Team:IIT Madras/Summary
From 2009.igem.org
Our project PLASMID - Plasmid Locking Assembly for Sustaining Multiple Inserted DNA - introduces a new paradigm in gene regulation. The study is based on the concept of plasmid loss. Any episome (extrachromosomal genetic element) introduced into the cell shows a segregational asymmetry accompanied with differential growth rates in the absence and presence of episome leading to an overall loss of the episomal unit in the absence of any maintaining selective pressure. It is hypothesized that by appropriately controlling the external selective pressures, one can control the direction of plasmid loss in the cell, modifying the existing gene regulation system in a pre determined manner. It is also hypothesized that introducing negative selective pressures against certain other directions of plasmid loss, in the form of constitutively repressed endotoxins will help streamline the regulatory system even further.
If successful, this study allows for exquisitely delicate and precise multifactorial regulation of gene control in the future. This model can also be used to hide genes of commercial interest to protect it from unauthorized use (under some conditions).
Summary
Our project is based on the fundamental concept of plasmid instability in a novel way to conceal information or ‘lock’ a gene’s function in a cell until the correct combination of inputs is fed into the cell. We call this a ‘combinatorial lock’ or PLASMID. It involves the positive regulation of the gene of interest only on receiving the correct inputs from the user. We use plasmids which can confer resistance to certain antibiotics in the medium and link them up in a certain way (i.e, essentially designing a genetic circuit) so that they repress the expression of the gene of our interest. As the selection pressure is lifted from the media, the plasmids which have the repressors for the gene of interest are lost, hence revealing the gene on using the correct series of antibiotic washes. In essence, the process of unlocking would simply be the correct sequence of antibiotic media in which the cells should be washed.
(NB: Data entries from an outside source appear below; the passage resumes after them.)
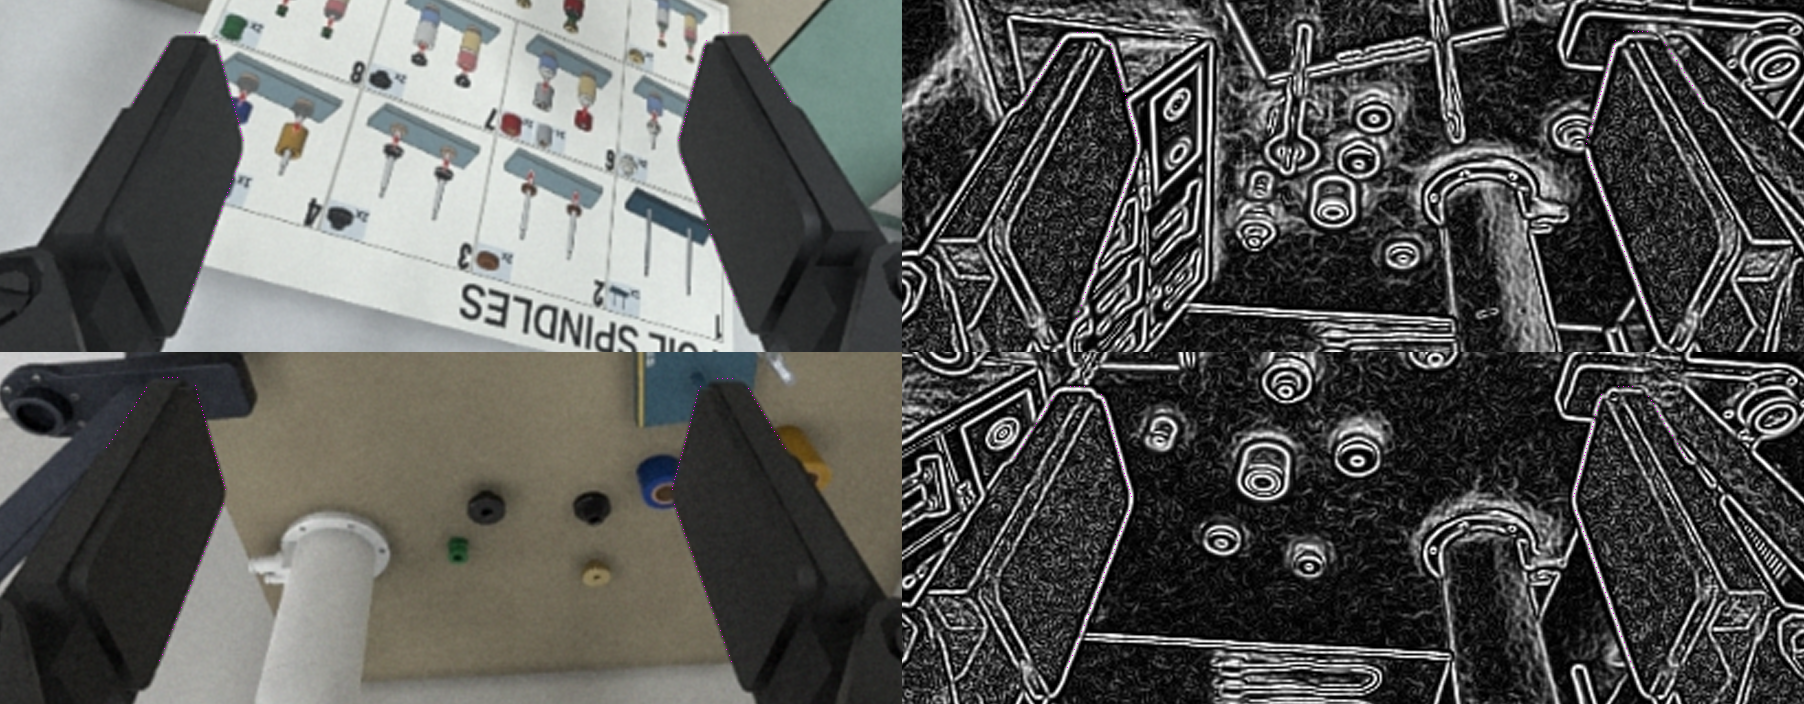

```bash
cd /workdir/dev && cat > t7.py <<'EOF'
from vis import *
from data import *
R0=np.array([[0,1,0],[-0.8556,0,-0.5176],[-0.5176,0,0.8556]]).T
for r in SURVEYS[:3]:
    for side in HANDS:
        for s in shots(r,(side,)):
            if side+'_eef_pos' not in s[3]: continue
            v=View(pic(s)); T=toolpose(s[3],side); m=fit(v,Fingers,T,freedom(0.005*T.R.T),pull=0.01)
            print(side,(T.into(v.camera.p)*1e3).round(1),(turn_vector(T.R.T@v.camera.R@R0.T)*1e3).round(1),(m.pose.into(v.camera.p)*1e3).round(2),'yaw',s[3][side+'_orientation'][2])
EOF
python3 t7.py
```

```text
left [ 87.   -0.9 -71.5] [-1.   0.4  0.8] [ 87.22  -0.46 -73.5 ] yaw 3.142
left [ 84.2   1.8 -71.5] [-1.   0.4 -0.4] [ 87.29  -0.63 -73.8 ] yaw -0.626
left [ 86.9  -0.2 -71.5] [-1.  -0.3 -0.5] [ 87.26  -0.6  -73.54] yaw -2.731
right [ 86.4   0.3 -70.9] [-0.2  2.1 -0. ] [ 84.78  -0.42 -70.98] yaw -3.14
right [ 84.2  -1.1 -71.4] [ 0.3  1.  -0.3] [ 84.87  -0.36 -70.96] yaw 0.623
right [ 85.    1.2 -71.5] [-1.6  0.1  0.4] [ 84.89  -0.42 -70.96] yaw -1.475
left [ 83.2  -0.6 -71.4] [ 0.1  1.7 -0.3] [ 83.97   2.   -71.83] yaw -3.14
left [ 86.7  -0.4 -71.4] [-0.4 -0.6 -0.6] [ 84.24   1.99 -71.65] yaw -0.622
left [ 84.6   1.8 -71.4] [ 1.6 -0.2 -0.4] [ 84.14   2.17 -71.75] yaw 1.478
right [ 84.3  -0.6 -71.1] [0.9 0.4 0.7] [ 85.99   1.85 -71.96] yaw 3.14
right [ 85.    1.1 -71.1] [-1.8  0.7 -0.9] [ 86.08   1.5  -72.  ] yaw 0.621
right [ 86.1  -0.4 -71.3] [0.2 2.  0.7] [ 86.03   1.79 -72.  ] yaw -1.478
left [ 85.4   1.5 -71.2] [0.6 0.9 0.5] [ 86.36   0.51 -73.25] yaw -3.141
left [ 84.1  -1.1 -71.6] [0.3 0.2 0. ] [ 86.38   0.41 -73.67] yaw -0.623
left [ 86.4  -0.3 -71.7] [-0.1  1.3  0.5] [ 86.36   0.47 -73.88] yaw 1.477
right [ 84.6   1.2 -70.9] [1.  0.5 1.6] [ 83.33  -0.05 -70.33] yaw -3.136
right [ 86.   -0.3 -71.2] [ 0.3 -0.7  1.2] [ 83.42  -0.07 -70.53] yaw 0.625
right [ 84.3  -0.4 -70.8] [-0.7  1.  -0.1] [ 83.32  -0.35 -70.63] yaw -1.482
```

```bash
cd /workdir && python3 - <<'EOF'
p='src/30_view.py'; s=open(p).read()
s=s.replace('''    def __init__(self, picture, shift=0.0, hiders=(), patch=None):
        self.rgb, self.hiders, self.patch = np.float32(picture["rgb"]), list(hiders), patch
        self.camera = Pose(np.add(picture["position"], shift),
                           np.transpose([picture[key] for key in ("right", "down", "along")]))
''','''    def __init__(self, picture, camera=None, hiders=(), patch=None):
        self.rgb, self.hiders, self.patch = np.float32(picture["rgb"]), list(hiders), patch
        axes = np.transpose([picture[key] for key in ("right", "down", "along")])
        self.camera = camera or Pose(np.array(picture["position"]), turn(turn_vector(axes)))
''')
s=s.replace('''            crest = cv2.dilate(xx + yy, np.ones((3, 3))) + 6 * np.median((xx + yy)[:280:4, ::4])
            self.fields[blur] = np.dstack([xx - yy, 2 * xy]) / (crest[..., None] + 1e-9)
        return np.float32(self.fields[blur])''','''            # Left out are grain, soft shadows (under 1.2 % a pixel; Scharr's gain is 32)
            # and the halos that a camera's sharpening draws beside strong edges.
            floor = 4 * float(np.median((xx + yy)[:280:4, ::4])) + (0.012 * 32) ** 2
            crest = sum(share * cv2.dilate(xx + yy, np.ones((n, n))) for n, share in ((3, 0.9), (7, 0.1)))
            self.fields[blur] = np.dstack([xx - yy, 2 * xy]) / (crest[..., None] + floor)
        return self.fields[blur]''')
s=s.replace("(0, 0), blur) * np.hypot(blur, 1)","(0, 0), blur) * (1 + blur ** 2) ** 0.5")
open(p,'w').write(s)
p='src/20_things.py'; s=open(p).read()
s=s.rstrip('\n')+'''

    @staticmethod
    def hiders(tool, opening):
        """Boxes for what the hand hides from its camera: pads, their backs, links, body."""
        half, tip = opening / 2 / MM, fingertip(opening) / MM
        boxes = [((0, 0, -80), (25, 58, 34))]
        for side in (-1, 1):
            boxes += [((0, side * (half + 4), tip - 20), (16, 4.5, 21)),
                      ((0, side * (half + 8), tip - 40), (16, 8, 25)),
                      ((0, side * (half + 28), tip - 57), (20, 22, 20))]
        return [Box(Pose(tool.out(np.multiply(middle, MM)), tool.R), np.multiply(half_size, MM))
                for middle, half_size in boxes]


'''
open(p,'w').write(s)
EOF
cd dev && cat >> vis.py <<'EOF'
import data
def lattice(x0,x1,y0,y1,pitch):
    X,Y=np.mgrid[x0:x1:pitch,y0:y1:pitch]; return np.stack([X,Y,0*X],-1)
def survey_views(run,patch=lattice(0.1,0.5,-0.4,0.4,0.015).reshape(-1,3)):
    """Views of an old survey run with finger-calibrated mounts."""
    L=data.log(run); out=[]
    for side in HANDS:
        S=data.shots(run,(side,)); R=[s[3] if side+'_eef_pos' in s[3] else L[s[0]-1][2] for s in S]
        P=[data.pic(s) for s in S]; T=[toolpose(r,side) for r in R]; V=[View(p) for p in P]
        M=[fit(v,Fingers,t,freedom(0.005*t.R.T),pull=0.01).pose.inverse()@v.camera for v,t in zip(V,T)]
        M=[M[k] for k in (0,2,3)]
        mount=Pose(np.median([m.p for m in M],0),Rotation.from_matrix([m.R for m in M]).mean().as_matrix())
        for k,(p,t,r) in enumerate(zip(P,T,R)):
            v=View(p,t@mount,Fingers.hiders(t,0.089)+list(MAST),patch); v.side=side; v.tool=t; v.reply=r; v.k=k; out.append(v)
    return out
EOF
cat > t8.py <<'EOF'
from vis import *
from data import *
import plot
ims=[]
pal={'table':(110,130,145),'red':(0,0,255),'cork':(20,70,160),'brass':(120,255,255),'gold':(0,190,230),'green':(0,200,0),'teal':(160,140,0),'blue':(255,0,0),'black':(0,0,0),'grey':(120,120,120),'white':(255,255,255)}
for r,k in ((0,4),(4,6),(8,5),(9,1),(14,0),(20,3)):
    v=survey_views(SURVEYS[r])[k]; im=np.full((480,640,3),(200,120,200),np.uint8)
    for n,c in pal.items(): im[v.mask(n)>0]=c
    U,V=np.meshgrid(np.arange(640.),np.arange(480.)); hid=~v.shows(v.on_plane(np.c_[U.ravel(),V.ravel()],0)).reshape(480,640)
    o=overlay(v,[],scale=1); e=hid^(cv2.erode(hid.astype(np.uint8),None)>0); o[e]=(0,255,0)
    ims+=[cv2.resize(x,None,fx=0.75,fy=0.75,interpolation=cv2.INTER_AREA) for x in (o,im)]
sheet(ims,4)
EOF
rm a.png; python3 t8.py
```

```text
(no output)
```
We would be working with a 2 plasmid system and it is easy to see that this principle, theoretically, could be extended to N plasmids. In general the code length required to "unlock" is N-1 if the number of plasmids introduced are N. In our case, since the number of plasmids being introduced are 2, the code would essentially be just 1 unit long. Particularly in this case, the 1 unit of code corresponds to growing the cells in one correct antibiotic medium.
Fig 1: The gene of interest is "locked" or repressed by the inhibitor in the plasmid 2. The plasmids are linked up in a certain way that the plasmids need to be lost only in a very specific order, else the cells die due to the release of a toxin. Thus the "unlocking" of the gene of interest requires a predetermined order of growth conditions which allows for a directional loss of the plasmids, and hence the repressor for the promoter that expresses the gene of interest.
However, in the experiments we have not incorporated any particular gene to be repressed. Instead we study how can we achieve a directed loss of plasmids which is the idea central to the working of the system. In place of a gene of interest, we have placed fluorescent reporters in each plasmid to monitor the presence or absence of any particular plasmid.